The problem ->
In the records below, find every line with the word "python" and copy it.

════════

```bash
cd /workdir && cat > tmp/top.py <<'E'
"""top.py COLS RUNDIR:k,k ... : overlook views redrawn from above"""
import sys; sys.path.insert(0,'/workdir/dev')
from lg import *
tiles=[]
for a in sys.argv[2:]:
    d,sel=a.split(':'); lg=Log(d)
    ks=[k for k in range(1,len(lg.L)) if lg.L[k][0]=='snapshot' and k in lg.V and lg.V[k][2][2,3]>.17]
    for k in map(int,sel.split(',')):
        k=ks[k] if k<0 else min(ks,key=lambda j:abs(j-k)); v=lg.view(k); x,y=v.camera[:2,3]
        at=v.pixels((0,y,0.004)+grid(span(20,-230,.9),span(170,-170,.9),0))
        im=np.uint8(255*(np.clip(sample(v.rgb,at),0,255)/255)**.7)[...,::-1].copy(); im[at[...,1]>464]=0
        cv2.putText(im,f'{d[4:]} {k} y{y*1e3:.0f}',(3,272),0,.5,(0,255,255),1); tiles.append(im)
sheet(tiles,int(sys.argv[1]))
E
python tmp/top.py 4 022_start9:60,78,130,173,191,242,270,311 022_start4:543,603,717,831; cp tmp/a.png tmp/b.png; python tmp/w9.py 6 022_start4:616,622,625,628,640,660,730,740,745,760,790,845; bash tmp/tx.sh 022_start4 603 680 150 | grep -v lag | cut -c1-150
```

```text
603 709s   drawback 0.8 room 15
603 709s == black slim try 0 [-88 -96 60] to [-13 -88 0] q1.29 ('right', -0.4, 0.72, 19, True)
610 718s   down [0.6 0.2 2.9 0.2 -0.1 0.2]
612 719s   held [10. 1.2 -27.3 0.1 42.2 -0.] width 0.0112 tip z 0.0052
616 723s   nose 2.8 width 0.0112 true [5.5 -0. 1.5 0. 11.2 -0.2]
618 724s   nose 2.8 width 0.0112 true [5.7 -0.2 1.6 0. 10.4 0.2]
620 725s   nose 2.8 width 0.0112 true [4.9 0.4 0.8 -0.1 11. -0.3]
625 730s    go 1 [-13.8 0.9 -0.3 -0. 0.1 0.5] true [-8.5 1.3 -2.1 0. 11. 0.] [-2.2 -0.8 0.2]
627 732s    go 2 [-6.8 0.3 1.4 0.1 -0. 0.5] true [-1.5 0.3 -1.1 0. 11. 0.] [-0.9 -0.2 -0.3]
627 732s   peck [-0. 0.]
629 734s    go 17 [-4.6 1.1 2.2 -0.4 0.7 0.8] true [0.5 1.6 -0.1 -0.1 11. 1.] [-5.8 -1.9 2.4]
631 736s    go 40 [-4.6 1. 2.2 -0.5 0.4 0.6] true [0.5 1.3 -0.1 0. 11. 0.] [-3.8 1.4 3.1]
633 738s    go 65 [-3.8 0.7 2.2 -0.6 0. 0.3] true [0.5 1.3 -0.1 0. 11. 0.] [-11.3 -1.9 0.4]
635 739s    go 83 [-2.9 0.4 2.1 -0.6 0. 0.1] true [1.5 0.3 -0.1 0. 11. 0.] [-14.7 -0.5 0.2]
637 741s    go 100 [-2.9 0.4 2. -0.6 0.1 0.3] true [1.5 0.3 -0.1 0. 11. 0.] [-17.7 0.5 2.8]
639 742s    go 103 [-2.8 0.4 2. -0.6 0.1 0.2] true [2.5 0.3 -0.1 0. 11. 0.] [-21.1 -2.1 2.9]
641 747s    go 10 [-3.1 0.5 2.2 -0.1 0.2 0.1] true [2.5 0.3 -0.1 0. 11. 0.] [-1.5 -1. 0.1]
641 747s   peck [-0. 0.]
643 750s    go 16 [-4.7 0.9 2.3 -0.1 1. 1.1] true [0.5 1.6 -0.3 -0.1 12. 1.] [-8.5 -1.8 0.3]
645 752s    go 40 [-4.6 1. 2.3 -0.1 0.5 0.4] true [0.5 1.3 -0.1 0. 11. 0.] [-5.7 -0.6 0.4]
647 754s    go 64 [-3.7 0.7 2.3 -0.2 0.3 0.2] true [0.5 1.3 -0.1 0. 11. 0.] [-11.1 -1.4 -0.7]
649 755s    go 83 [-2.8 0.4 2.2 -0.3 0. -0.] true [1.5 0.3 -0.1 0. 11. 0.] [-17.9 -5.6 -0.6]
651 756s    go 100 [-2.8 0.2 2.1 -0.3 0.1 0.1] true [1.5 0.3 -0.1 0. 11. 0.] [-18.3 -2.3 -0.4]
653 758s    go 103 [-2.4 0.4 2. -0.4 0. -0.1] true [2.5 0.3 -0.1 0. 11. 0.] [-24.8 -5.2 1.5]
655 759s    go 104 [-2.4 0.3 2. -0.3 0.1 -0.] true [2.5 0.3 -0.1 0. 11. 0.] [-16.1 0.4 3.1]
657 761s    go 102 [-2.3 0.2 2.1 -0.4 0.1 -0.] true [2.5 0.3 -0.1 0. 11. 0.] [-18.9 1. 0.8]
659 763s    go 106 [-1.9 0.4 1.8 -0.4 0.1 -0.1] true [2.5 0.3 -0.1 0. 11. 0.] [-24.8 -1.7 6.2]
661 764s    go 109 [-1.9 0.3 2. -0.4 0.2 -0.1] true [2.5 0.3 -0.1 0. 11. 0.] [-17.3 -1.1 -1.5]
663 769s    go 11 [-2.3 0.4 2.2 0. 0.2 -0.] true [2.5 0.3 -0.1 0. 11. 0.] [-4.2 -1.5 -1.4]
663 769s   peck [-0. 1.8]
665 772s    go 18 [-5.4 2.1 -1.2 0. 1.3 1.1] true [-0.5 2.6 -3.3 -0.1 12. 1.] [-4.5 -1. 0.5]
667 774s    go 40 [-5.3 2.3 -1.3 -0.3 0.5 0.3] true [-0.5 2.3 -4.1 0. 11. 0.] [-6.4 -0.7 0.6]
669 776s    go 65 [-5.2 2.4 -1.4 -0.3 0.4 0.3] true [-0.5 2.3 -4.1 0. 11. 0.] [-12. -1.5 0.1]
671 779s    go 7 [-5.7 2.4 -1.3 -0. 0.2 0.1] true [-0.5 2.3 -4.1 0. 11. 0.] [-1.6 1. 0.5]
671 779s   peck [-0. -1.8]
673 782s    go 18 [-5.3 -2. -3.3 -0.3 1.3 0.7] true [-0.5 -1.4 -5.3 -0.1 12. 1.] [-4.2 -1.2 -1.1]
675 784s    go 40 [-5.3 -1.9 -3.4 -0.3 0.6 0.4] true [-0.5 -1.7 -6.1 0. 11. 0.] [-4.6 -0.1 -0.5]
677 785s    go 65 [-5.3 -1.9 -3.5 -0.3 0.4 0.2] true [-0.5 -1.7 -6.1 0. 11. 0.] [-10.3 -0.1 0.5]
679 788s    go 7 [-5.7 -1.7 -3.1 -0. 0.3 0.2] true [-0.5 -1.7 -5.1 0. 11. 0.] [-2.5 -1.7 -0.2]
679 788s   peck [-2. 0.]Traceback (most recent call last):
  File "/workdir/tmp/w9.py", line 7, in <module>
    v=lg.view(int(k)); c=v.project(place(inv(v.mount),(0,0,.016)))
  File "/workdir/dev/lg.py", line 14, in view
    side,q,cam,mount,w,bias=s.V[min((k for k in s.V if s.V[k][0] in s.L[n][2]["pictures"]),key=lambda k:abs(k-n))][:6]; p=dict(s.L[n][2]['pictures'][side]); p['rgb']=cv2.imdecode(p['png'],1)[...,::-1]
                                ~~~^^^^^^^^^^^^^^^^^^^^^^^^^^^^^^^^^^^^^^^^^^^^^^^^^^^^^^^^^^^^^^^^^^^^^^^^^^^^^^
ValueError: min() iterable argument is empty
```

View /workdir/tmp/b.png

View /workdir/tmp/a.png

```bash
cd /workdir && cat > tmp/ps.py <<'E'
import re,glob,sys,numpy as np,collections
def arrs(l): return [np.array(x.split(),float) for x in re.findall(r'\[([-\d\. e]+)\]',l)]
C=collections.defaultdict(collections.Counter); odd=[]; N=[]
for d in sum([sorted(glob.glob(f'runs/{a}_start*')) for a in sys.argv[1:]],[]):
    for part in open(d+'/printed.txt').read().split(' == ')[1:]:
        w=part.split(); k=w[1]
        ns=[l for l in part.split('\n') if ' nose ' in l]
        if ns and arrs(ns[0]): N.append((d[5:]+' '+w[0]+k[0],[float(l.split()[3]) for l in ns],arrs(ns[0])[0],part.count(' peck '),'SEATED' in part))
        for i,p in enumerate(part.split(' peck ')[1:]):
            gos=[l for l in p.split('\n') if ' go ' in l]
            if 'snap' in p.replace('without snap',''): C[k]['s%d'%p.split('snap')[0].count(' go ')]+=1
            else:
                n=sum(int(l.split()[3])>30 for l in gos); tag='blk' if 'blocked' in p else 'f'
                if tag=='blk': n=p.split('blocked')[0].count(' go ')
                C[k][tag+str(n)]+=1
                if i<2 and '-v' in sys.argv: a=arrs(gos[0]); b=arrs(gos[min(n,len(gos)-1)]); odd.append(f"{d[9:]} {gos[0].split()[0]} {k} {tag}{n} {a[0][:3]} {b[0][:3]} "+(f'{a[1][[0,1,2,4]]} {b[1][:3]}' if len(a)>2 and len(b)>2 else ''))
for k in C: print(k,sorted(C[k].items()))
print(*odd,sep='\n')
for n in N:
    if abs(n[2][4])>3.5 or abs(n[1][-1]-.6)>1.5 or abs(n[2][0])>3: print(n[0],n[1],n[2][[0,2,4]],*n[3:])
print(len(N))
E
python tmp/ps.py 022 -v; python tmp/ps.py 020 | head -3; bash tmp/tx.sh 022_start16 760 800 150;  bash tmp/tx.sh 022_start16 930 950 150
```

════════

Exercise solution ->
python tmp/top.py 4 022_start9:60,78,130,173,191,242,270,311 022_start4:543,603,717,831; cp tmp/a.png tmp/b.png; python tmp/w9.py 6 022_start4:616,622,625,628,640,660,730,740,745,760,790,845; bash tmp/tx.sh 022_start4 603 680 150 | grep -v lag | cut -c1-150
python tmp/ps.py 022 -v; python tmp/ps.py 020 | head -3; bash tmp/tx.sh 022_start16 760 800 150;  bash tmp/tx.sh 022_start16 930 950 150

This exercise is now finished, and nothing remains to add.